Ovarian cyst

I have found out I have cyst at 22 cm on right ovary my ca125 measured at 145 I have seen my consultant who was quite reassuring as in although it has septations they are smooth he was taliking about draining cyst etc but this all depended on mri when my daughter asked if in his opinion was there any reassurances I could there was a lot although trans scan could not pick up what was behind so mri booked what a horrible experience it was I'm serverly claustrophobic one of my biggest fears is being buried alive it was just I was terrified of the machine the radiologist was so rude he said as I sat down so you have a huge cyst I said I know but my consultant was quite reassuring he then proceeded to tell me there was no guarantee which is fine I get that it was the way he said it then he said as I was crying absolutely terrified of getting in that machine it was no skin of his nose he still gets paid whether I have it done or not I couldn't have it done as stomach was to big and I was Petrified booked second scan they were lovely but I had full on panic attack I was in the machine for about 30 seconds obviously has to be referred back to my consultant I half agreed I would try with sedatives but I know I'm not able as I have had to see my gp thanks to my mental health and my crippling anxiety over this scan my gp was fab he is getting hold of my consultant to see what they can arrange I'm not sleeping I'm not eating I just want this out of way I had no symptoms a part from big belly whic I put down to menopause and my antidepressant ever since this has I seem to be experiencing more like bad back being sick loss of appetite and now breathlessness although I have seen gp he thinks the breathing is more anxiety driven as it's more like I feel like I'm not getting enoug oxygen so have to take big breath I'm so scared all of the time I keep crying over everything I just find myself breaking down I'm trying to put a brave face on it but honestly I'm crumbling I keep googling I know I shouldn't im sorry for long post I just wanted to put it in writing so I could make sense of it allxxx

 

  • Hi Mickie1409,

    I'm sorry to hear you're going through a tough time.

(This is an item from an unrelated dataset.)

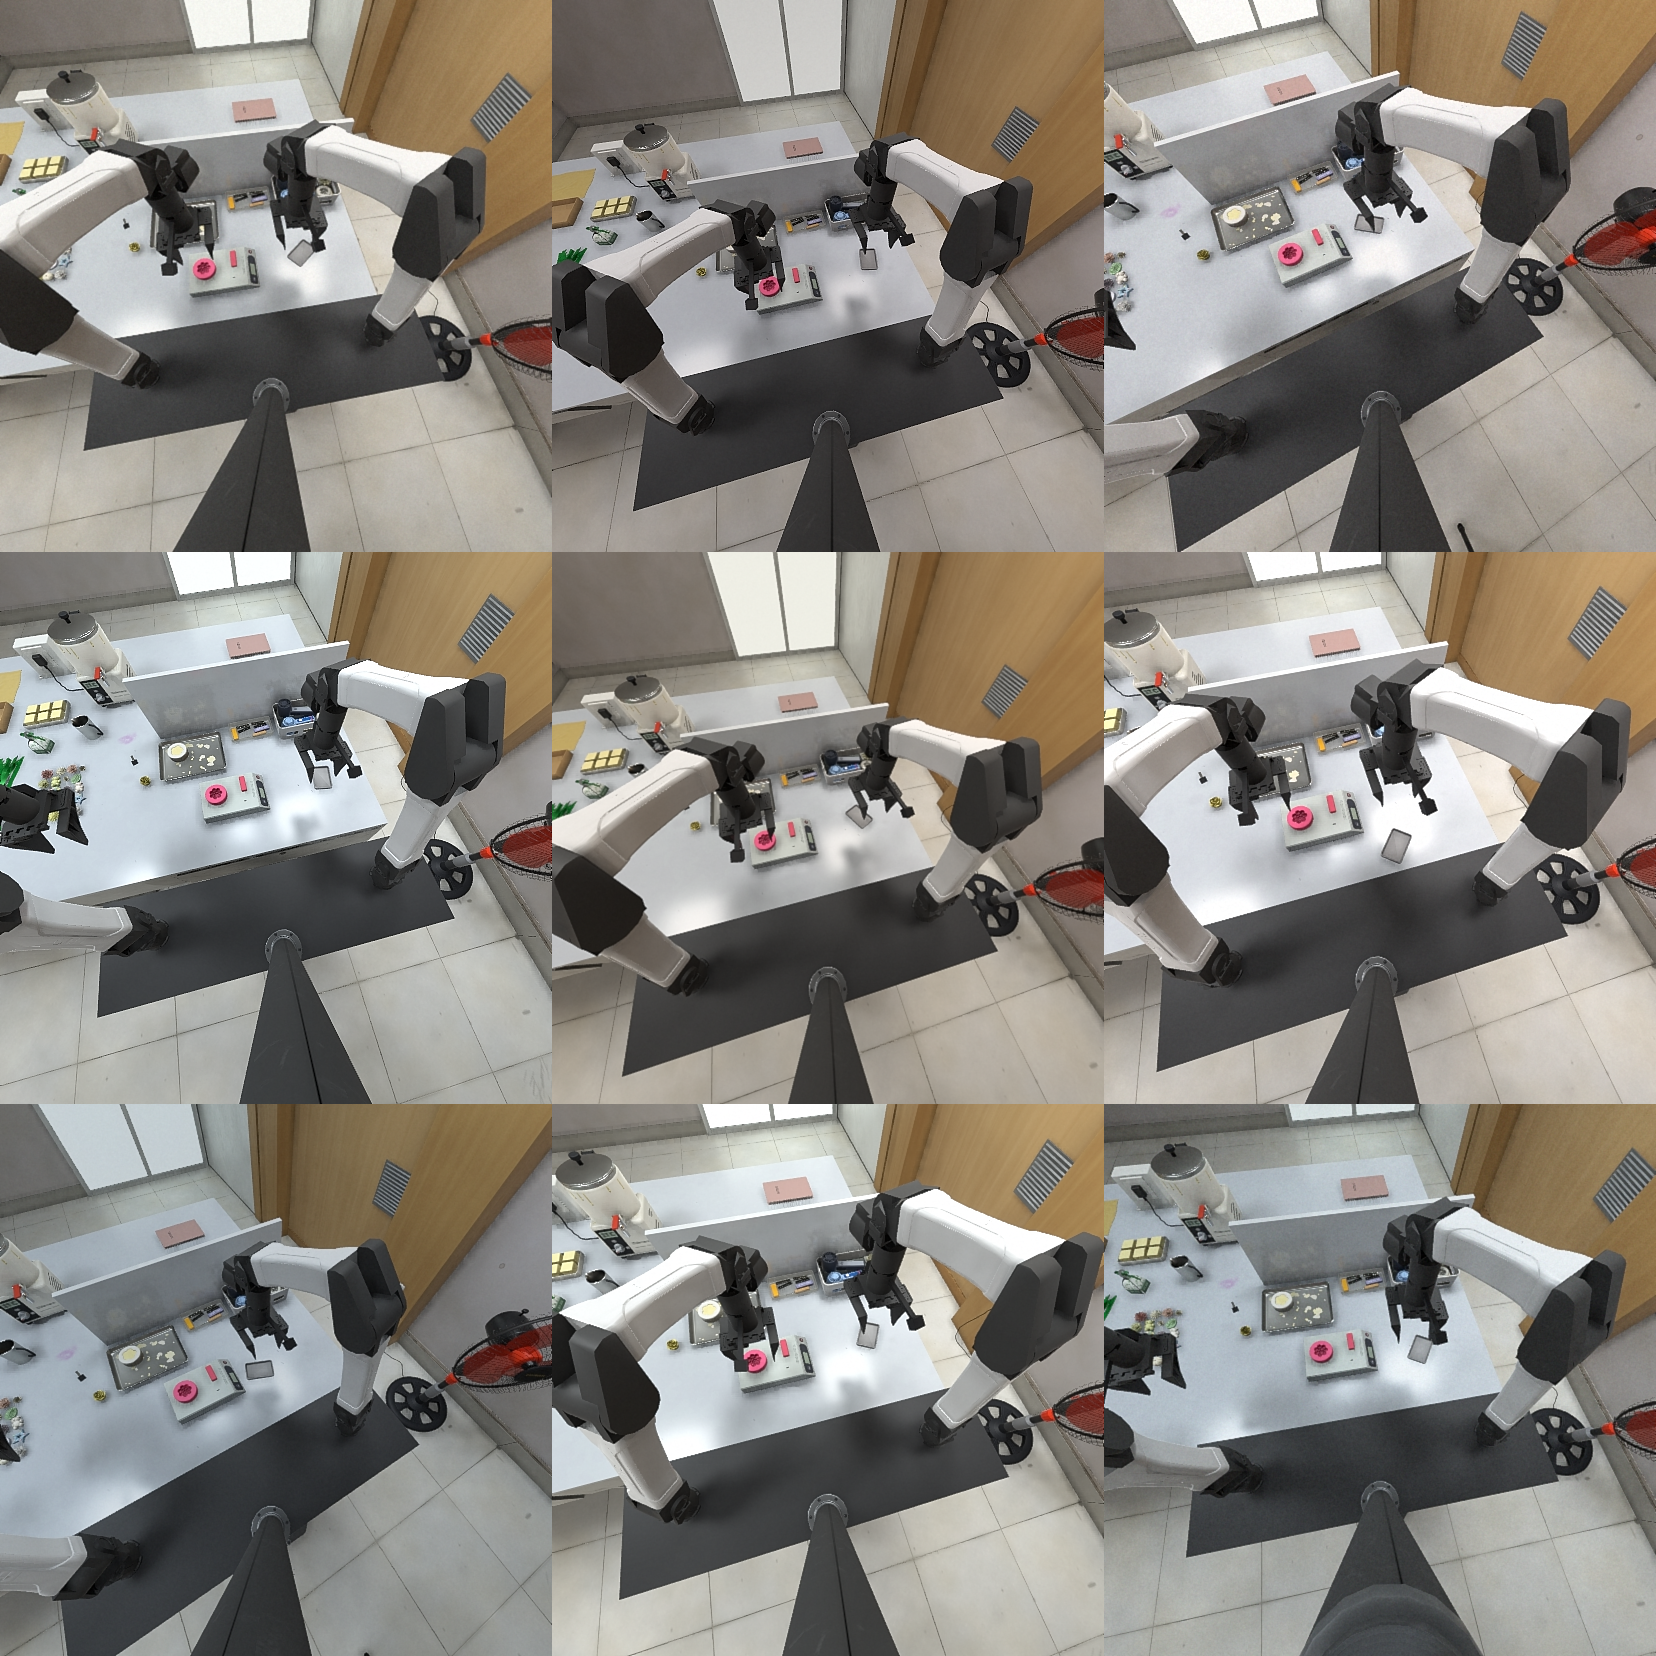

It does often help to write things down, as you say.

    It sounds like they are working to find a solution for you to have the scan, which is great. Hopefully this can be sorted soon.

    It also sounds like the doctor is supporting you with the anxiety too - keep speaking to them to get any help you may need. The NHS also has some good online resources for mental health support, called Every Mind Matters.

    It is best to avoid Googling things to do with this as the information will often be irrelevant and it only tends to increase the worries.

    Do take care of yourself and hopefully you're able to hear back from the doctors soon.